Desde muy jovencita hay una imagen que siempre se repite en mi mente: un camino con frondosos árboles a los lados que se adentra en un bosque. Camino y camino hasta que llego al final, donde hay una casa de madera. Abro la puerta, estoy muy cansada, y allí está Jesús esperándome. Me ofrece una taza de té caliente, nos sentamos alrededor de una mesa de roble maciza y charlamos. Mi ropa no es la misma, llevo un vestido largo hasta los pies de color granate y el cabello muy largo y recogido en una trenza que se enrosca alrededor de mi cabeza.  Luego salimos afuera y nos sentamos en una roca cerca de una fuente de agua cristalina. El sonido del líquido cayendo sobre las piedras refresca mi alma y me da paz, y algunos pajarillos se acercan a beber o a chapotear.

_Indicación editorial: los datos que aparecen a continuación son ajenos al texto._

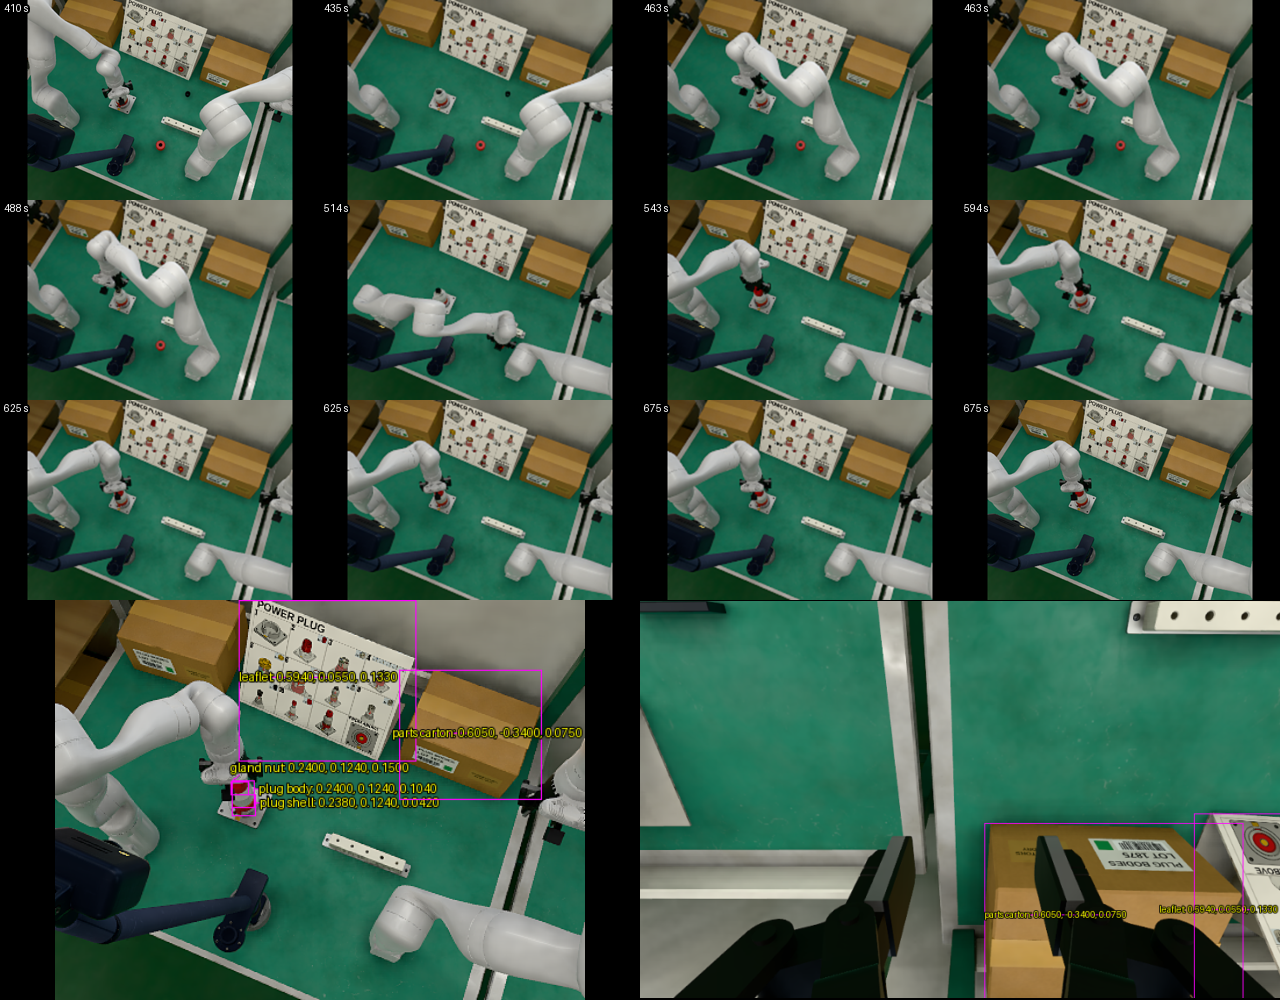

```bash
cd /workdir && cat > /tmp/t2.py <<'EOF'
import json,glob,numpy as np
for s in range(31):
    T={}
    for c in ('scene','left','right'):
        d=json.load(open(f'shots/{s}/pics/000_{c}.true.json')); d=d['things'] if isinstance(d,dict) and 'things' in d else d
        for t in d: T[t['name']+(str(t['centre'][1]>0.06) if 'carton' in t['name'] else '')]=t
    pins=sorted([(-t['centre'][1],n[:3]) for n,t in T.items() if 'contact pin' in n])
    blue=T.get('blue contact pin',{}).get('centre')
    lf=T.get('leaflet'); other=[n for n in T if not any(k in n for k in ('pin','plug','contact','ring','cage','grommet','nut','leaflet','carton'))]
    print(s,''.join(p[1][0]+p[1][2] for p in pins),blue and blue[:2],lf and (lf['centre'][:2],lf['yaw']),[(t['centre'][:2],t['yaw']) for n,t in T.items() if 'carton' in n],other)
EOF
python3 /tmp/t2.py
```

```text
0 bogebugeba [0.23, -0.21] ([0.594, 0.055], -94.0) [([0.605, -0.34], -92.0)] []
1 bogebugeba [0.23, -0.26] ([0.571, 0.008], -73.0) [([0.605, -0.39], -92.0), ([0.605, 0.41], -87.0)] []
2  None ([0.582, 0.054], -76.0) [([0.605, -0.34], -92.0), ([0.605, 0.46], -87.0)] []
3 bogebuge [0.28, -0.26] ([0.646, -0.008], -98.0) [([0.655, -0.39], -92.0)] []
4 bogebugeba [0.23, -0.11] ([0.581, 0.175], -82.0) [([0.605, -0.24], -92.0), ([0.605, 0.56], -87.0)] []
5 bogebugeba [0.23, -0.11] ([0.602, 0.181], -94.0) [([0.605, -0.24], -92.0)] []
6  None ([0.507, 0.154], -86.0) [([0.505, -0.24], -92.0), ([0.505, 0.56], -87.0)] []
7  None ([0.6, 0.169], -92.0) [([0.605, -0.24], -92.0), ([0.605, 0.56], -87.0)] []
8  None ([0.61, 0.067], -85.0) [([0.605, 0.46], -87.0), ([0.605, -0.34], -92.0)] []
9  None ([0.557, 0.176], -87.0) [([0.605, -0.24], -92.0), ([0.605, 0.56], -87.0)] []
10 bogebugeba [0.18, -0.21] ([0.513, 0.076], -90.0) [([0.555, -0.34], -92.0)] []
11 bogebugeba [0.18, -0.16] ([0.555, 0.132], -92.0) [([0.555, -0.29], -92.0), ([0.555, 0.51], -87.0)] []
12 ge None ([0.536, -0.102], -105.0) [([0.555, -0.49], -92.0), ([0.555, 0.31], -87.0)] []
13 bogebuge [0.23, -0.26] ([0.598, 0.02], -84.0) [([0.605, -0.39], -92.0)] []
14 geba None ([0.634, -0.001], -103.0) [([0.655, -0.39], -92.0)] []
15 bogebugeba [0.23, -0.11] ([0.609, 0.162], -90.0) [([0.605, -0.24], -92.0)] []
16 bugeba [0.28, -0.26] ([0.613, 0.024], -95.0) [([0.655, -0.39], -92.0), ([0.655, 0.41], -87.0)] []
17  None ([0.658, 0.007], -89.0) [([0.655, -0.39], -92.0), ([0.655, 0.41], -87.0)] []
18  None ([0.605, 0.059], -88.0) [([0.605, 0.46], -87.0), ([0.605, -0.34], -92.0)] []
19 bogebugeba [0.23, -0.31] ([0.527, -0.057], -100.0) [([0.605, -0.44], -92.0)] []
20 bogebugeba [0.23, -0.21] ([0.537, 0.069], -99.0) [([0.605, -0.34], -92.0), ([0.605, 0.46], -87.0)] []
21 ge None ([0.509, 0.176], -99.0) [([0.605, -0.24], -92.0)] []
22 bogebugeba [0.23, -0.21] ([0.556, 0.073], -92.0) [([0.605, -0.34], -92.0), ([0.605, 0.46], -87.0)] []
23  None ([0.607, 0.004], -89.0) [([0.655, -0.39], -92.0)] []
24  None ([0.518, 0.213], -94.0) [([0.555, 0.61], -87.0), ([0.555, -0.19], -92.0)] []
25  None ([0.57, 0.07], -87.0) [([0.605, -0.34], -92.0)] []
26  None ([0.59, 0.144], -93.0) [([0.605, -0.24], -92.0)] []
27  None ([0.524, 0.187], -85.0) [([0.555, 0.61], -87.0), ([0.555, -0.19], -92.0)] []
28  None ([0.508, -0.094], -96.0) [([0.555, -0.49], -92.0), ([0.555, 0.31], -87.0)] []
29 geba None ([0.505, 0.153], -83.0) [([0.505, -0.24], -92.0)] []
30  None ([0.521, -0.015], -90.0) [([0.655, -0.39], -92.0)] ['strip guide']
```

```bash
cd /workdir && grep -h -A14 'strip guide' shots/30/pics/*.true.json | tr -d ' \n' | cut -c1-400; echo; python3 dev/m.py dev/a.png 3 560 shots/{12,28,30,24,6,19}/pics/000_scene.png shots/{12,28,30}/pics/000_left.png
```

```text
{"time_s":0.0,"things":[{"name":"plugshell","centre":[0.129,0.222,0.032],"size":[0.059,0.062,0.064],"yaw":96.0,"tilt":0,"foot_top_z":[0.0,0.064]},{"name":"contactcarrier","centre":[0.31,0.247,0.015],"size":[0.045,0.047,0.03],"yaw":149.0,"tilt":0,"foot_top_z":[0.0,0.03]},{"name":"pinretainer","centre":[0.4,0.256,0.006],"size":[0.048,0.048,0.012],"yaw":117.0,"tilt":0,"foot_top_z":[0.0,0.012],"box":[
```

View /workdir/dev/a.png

Jesús me escucha con deleite y de manera paciente. Sonríe a menudo durante la conversación, le hace gracia cómo le cuento las cosas, y a veces suelta una carcajada.  De vez en cuando cruza los brazos o se toca la barba, y cuando acabo mi discurso acerca de la vida empieza a hablarme, respondiendo a todas mis preguntas. Me abruma con su sabiduría, y después de un largo rato, me invita a entrar de nuevo a la cabaña, se hace de noche. Entramos y yo me siento en una butaca grande muy antigua, me cuelgan los pies, y él, de una estantería llena de libros viejos, saca una gran Biblia. Me dice que todo está escrito ahí, que Él ya lo había dicho, que todo es cierto, que no me preocupe y que no tenga miedo del mundo. Me recuerda que tengo una misión importante, la de amar, la de dar a conocer a las personas todo lo que pone en el Gran Libro, y que soy una guardiana de cada una de sus palabras. Me entrega una pluma y un papel muy largo y me dice: «escribe.» Tomo el bello instrumento de escritura que me ha sido entregado y empiezo a trazar palabras a toda prisa.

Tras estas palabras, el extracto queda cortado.